Knock.  Knock.  Anybody there?  Phone home.  (This email address is being protected from spambots. You need JavaScript enabled to view it.)

August 12, 1997

Dear Tyler,

    Has your dad ever told you about the smell of floor wax?  There are a lot of good smells in the world.  For example, have you smelled your crayons?  Red smells just like black to me, but they all smell different from anything else in the world.  Attics have a sad smell for me.  I think about all of the toys and puzzles no one wants to play with any more.  Your pillow has its own smell too.  Sniff it tonight after the lights are out and the house is quiet. You’ll see.
    The fall has smells that remind me, and probably your dad, of being a little boy.

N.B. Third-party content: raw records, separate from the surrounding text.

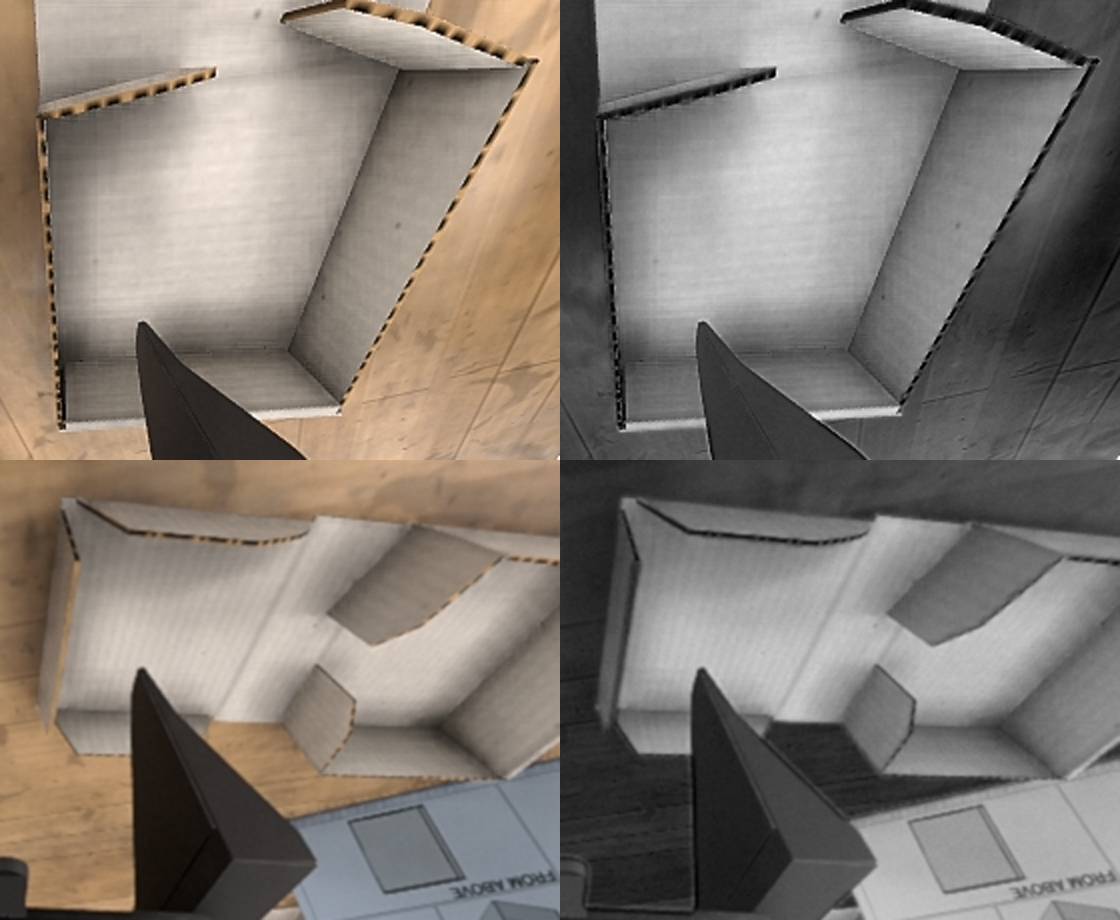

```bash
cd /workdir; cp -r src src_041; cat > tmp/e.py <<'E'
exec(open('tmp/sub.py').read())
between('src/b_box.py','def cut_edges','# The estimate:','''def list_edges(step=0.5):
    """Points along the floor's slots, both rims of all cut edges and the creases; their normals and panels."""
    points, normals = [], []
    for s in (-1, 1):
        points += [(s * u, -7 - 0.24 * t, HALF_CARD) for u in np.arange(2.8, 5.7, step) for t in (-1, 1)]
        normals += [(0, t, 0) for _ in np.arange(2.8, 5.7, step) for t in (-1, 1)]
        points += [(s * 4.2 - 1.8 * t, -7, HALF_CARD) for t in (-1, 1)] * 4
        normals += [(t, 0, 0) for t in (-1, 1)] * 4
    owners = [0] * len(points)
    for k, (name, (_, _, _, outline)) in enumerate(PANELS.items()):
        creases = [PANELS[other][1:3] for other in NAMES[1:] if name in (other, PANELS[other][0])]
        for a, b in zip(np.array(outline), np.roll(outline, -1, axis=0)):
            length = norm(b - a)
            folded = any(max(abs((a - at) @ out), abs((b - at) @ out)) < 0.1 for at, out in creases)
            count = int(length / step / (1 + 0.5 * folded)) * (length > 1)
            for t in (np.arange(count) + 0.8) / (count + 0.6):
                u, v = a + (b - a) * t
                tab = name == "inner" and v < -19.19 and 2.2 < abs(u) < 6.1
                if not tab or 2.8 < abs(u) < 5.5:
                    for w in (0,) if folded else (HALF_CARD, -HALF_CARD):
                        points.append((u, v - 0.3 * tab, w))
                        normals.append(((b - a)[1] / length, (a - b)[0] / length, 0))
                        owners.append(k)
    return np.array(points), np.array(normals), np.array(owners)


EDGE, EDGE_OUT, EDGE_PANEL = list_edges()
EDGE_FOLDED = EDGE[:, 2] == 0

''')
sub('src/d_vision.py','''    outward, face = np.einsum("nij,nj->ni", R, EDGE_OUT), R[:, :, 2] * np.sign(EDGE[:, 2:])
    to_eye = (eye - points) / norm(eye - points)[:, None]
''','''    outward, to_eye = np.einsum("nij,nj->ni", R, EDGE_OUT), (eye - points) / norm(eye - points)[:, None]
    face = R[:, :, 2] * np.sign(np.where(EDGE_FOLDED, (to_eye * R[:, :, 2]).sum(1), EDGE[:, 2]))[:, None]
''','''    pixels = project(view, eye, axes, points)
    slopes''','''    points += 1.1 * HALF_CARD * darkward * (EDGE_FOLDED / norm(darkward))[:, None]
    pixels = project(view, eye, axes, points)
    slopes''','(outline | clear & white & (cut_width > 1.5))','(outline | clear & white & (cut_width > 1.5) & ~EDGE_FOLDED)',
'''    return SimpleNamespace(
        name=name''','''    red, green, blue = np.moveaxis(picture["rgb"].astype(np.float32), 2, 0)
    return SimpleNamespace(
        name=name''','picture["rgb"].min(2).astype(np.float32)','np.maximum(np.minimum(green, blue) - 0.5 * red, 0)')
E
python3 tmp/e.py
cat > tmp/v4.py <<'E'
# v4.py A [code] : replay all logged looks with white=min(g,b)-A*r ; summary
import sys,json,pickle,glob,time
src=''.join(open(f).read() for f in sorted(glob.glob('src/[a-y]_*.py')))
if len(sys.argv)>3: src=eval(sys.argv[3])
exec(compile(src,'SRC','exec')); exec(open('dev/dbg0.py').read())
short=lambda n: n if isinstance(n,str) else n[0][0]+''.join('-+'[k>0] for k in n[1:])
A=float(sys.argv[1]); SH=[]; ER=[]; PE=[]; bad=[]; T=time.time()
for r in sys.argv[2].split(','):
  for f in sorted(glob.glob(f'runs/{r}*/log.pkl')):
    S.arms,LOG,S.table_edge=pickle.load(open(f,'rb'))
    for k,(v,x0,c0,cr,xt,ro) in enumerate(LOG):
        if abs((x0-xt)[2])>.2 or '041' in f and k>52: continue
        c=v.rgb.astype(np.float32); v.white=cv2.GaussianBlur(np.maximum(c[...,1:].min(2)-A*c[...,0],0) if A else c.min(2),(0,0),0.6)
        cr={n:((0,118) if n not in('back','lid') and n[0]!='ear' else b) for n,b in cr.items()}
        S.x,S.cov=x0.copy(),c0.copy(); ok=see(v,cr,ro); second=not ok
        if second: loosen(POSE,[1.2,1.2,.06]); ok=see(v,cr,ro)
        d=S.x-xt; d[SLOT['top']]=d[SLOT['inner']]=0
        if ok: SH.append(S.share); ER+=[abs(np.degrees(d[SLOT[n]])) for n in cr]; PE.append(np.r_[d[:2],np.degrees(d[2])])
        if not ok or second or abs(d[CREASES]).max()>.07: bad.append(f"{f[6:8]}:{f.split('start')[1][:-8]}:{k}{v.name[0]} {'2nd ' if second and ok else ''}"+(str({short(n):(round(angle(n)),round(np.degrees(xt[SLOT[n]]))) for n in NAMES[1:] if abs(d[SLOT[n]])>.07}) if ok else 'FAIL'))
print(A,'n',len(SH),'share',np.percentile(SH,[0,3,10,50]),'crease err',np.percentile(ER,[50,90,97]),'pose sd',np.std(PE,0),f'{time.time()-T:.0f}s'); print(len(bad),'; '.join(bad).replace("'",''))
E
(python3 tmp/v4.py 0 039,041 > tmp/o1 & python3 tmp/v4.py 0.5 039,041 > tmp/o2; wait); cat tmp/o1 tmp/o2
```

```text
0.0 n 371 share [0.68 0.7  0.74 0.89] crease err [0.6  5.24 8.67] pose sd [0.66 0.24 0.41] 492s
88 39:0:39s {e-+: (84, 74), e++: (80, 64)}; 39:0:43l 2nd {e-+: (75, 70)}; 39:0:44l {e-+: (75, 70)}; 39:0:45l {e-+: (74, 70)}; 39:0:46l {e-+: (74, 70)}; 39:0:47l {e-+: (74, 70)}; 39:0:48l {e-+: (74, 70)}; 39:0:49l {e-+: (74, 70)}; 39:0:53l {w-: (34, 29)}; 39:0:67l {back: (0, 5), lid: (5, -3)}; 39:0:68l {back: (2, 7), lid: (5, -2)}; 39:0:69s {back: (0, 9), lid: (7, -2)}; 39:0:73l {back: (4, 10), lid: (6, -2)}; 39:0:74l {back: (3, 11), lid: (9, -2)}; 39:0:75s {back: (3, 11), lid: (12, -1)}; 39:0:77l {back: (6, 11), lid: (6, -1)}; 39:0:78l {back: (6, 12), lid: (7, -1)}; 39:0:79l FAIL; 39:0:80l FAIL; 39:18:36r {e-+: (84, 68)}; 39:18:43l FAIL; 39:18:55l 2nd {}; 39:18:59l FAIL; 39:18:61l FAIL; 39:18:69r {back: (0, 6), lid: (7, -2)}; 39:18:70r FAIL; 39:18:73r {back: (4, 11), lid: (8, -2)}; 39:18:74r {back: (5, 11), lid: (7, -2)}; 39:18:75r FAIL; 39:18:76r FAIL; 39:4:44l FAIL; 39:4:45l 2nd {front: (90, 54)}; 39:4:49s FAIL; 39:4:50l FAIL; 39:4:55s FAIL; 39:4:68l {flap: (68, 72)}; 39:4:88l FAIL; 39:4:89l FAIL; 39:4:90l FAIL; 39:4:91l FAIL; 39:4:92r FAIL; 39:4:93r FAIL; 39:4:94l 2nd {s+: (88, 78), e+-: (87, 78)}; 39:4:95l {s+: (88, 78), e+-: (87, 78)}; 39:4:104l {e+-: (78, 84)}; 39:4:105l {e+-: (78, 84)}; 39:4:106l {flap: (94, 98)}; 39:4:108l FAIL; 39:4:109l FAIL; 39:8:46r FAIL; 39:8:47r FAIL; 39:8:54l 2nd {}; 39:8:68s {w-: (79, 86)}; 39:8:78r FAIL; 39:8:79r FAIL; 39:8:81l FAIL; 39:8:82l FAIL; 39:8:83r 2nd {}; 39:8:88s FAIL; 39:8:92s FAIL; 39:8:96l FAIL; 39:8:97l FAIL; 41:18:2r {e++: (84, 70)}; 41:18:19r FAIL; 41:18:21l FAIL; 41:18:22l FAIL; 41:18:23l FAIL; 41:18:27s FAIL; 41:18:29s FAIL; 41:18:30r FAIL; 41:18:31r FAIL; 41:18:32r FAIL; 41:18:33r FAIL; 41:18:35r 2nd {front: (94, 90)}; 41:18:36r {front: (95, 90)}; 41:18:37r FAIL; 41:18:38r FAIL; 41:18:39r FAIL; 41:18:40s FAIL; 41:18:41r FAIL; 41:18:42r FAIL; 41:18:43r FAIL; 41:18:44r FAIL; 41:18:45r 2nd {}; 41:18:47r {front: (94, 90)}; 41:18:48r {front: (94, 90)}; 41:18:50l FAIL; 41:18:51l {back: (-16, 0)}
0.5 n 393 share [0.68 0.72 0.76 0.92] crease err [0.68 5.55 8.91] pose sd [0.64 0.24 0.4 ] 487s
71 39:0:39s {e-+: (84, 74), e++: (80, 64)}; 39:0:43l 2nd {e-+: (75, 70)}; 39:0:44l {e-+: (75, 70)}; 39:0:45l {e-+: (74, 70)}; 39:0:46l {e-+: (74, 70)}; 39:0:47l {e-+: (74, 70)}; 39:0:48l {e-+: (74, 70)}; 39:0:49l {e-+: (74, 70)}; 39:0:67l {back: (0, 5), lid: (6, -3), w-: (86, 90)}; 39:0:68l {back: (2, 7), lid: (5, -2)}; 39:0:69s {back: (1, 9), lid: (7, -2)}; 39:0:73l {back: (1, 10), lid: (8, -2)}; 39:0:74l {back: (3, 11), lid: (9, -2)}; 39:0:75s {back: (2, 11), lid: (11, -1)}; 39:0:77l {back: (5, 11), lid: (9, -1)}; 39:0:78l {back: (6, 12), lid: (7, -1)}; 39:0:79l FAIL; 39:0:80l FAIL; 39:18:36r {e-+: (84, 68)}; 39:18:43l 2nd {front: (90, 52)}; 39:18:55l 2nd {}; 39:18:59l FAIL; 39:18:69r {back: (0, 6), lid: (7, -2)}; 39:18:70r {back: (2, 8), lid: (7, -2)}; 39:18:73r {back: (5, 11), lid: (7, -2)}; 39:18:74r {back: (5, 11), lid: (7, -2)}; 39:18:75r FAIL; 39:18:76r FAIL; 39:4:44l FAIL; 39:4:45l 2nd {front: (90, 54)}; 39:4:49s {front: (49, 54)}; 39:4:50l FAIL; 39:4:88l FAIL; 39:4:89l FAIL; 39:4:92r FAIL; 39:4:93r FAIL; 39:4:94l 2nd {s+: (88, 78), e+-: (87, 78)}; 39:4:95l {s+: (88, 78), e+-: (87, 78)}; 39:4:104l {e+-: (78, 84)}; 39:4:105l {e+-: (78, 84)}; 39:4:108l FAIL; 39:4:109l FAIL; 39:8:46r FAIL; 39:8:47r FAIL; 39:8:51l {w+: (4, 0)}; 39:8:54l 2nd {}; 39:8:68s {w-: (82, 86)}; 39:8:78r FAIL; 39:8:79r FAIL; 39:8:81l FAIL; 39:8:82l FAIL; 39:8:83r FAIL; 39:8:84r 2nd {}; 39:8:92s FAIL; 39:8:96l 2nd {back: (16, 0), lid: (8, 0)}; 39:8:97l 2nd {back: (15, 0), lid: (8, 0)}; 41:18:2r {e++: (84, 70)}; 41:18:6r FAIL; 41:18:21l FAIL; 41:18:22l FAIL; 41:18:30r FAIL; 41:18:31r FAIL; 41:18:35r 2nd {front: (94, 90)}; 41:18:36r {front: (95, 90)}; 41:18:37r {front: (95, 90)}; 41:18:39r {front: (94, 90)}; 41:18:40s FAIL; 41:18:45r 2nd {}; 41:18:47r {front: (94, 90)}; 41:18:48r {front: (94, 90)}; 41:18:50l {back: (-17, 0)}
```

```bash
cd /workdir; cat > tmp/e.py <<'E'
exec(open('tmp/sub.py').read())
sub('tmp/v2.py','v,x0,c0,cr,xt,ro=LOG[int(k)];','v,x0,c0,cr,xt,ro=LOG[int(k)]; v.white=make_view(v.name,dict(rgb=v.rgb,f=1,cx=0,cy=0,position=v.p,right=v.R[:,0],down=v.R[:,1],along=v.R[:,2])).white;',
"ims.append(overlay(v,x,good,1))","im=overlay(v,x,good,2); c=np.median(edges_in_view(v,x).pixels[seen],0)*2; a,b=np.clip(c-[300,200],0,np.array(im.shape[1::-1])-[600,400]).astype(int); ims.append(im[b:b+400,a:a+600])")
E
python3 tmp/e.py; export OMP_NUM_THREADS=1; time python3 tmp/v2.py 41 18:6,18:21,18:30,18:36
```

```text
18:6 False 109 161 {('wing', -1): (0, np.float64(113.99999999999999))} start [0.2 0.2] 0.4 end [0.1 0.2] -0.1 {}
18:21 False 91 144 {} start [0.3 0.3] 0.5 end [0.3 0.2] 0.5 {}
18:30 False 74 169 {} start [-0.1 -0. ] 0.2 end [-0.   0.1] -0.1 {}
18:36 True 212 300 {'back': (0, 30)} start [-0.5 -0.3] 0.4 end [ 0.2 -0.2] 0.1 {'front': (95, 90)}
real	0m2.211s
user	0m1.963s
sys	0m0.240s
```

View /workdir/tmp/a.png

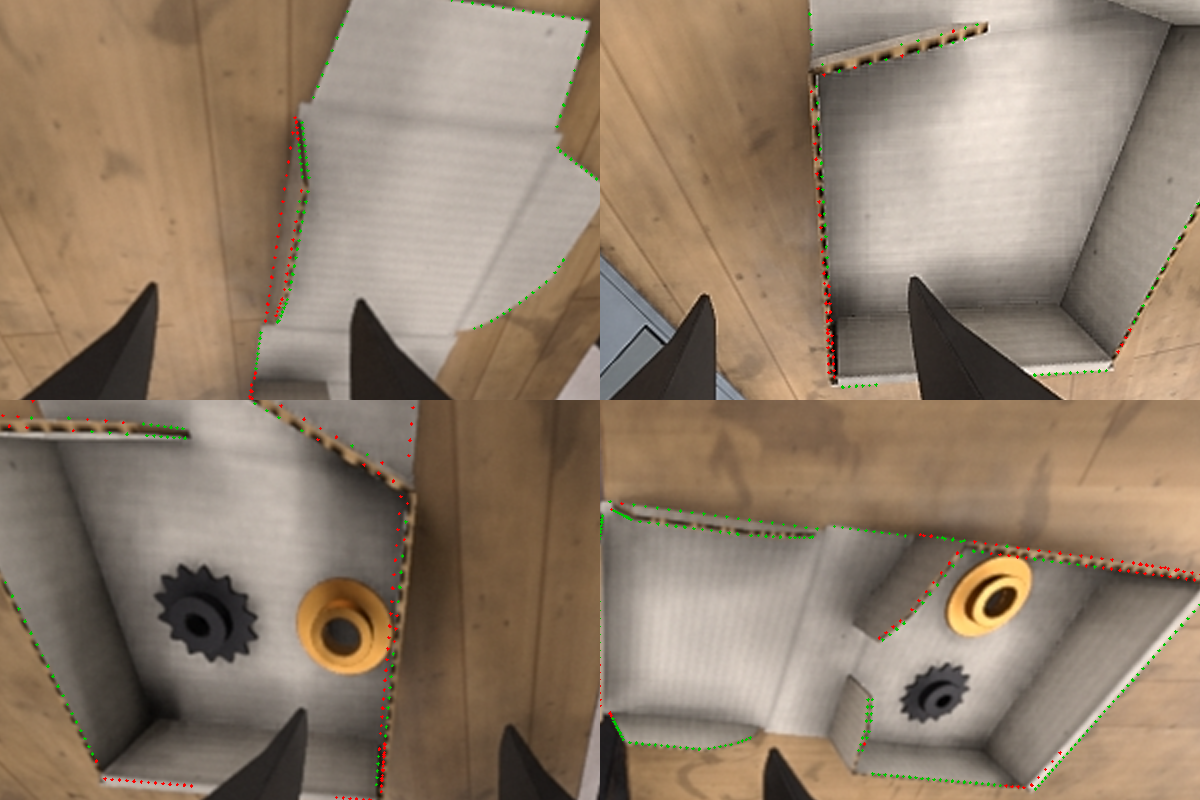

Leaves crackle when you walk through them, but they have a smell too.  Crumble one up in your hand and smell it.  Sometimes you can smell someone burning leaves or having a fire in the fireplace in the house.  There were more fires inside of houses and outside in yards and gardens when your dad and I were young.
    Also in the fall, Grandma bought your dad and me new shoes.  New shoes smelled like stores, not like somebody's stinky feet.  There was only one kind of play shoe, which we called sneakers back then and that was Keds.  And there was only one kind of Keds, the kind that laced to the top of your ankle.  Every pair had a flat, round piece of rubber as a mark on the outside of my ankle, but I could get different colors: black, blue, white, and red.  Brand new shoes smelled like a store and the rubber sole squeaked when I rubbed my finger on it.  After about a month, my sneakers began to smell good, like baseball dirt, grass scuffing, and dogs.  Grandma also bought us clothes so that we could go back to school in new clothes instead of the old, comfortable ones with the holes in the knees.
    And always the first smell I smelled on the first day of school was floor wax.  The janitors had worked all summer to make the schools clean and ready for us.  The last thing they did, on the day before we came back to school, was wax the floors.  My shoes squeaked on the fresh wax.  Every time: new wax on the floor and new sneakers on your feet.  Squeaks is what you get.
    So whenever I smell floor wax, I remember long ago in the fall.  I bet your dad does too.  If he hasn’t told you so yet, ask him.  He knows.  He’ll tell you.